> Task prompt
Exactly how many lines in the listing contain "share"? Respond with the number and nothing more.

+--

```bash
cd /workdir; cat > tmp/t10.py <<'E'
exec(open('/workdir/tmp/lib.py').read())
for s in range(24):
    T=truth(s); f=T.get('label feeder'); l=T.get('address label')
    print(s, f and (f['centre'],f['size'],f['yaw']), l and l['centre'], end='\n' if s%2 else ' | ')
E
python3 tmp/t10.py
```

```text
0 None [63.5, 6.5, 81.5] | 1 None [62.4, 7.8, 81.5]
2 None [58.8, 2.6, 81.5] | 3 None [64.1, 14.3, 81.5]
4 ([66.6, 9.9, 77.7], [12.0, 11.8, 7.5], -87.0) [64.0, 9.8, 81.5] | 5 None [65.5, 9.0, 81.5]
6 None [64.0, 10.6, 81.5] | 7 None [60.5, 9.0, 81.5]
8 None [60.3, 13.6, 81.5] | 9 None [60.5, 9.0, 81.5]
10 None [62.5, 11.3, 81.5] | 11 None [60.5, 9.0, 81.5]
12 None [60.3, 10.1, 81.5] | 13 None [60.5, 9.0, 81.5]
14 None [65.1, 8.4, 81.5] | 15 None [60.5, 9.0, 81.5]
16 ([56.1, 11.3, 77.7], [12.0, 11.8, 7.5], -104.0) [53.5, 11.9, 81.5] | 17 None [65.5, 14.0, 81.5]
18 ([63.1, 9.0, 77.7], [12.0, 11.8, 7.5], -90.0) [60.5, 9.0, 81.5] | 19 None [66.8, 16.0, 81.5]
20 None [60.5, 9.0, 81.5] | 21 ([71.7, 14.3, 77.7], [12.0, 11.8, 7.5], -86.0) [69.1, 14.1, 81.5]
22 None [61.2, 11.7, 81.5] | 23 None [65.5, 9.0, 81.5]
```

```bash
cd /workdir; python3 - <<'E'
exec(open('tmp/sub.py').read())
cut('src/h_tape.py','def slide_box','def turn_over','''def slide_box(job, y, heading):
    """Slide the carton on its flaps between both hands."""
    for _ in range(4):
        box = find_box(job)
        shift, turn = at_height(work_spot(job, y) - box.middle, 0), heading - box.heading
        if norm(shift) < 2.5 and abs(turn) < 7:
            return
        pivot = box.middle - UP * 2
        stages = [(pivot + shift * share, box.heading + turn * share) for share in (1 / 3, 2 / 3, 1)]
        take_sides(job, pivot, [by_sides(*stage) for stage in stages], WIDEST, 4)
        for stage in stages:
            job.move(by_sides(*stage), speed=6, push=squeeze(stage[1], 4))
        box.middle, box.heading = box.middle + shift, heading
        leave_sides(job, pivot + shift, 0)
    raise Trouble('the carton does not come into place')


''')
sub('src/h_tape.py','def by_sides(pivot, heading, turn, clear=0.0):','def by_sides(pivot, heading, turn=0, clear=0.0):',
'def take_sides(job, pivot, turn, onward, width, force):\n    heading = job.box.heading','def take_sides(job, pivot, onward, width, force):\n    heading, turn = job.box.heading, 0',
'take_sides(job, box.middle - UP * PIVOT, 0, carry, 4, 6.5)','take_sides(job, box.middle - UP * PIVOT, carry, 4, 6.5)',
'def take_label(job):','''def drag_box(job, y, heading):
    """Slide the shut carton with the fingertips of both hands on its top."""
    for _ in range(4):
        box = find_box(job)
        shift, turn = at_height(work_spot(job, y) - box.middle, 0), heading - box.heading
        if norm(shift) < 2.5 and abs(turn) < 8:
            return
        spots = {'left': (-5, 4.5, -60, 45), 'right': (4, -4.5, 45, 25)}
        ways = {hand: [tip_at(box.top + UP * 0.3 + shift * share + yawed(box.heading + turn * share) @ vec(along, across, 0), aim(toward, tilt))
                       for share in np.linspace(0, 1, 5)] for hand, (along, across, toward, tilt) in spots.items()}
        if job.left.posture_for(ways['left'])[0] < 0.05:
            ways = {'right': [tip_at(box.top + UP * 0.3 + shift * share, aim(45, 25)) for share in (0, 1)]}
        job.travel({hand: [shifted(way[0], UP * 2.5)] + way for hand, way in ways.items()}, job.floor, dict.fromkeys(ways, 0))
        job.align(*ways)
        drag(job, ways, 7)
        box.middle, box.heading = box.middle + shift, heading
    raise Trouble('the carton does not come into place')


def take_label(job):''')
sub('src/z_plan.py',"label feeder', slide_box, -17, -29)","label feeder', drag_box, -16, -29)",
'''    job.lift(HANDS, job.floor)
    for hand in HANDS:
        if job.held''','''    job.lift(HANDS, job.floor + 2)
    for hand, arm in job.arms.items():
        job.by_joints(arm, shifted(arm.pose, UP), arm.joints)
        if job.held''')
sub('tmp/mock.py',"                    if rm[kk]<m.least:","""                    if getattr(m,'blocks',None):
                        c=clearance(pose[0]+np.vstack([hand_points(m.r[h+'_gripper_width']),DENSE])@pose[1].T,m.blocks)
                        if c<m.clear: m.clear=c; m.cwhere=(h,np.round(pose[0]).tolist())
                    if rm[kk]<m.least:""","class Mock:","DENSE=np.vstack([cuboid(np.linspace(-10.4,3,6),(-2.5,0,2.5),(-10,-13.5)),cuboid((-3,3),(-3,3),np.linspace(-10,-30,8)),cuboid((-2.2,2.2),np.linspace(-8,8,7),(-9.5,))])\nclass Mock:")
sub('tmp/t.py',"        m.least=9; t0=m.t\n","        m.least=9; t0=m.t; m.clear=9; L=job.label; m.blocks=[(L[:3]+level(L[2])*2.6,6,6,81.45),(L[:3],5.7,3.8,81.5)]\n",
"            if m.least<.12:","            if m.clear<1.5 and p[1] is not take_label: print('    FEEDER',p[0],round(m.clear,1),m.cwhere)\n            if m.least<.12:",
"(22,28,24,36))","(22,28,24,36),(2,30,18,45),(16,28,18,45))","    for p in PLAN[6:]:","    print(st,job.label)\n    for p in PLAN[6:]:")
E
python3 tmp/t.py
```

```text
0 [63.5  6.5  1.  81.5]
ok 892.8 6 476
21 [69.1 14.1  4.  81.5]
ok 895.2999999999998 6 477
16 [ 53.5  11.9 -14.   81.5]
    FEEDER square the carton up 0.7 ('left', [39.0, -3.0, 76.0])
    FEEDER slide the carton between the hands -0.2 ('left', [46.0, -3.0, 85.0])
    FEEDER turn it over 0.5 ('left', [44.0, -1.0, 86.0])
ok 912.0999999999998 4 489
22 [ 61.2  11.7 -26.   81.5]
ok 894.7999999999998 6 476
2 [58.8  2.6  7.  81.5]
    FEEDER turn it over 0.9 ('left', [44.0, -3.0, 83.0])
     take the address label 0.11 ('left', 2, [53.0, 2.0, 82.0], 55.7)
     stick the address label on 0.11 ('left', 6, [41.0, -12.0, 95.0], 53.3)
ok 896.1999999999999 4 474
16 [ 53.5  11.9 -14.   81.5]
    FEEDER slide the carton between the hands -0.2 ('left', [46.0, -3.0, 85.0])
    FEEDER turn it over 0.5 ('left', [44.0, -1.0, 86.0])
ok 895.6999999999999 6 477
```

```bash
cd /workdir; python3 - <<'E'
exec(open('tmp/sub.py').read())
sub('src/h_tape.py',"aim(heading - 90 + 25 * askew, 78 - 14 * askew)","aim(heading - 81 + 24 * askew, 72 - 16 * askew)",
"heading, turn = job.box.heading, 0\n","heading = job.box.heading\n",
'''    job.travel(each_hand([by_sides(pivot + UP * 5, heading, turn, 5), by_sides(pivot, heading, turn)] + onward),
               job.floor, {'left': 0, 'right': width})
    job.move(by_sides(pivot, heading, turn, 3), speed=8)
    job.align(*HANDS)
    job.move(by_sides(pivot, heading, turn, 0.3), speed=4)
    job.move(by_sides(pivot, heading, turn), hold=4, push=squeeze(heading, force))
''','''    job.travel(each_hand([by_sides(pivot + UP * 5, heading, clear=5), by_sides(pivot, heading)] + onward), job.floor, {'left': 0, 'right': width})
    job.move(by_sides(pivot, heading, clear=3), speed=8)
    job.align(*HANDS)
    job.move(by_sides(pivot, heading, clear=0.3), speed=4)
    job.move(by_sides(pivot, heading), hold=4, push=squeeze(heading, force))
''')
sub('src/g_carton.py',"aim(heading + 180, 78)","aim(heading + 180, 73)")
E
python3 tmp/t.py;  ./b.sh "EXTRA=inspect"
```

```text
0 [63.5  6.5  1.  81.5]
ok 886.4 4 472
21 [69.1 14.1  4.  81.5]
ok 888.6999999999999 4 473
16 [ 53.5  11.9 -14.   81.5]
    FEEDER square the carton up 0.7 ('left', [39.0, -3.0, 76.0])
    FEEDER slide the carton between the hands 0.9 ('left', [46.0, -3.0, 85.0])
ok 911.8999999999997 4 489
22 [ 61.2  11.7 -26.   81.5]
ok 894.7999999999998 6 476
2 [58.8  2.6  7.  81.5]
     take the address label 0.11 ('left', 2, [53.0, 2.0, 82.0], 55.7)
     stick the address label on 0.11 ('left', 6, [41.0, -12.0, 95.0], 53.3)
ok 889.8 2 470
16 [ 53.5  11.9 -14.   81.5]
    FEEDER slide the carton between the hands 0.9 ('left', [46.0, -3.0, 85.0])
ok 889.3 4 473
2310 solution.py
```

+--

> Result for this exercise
4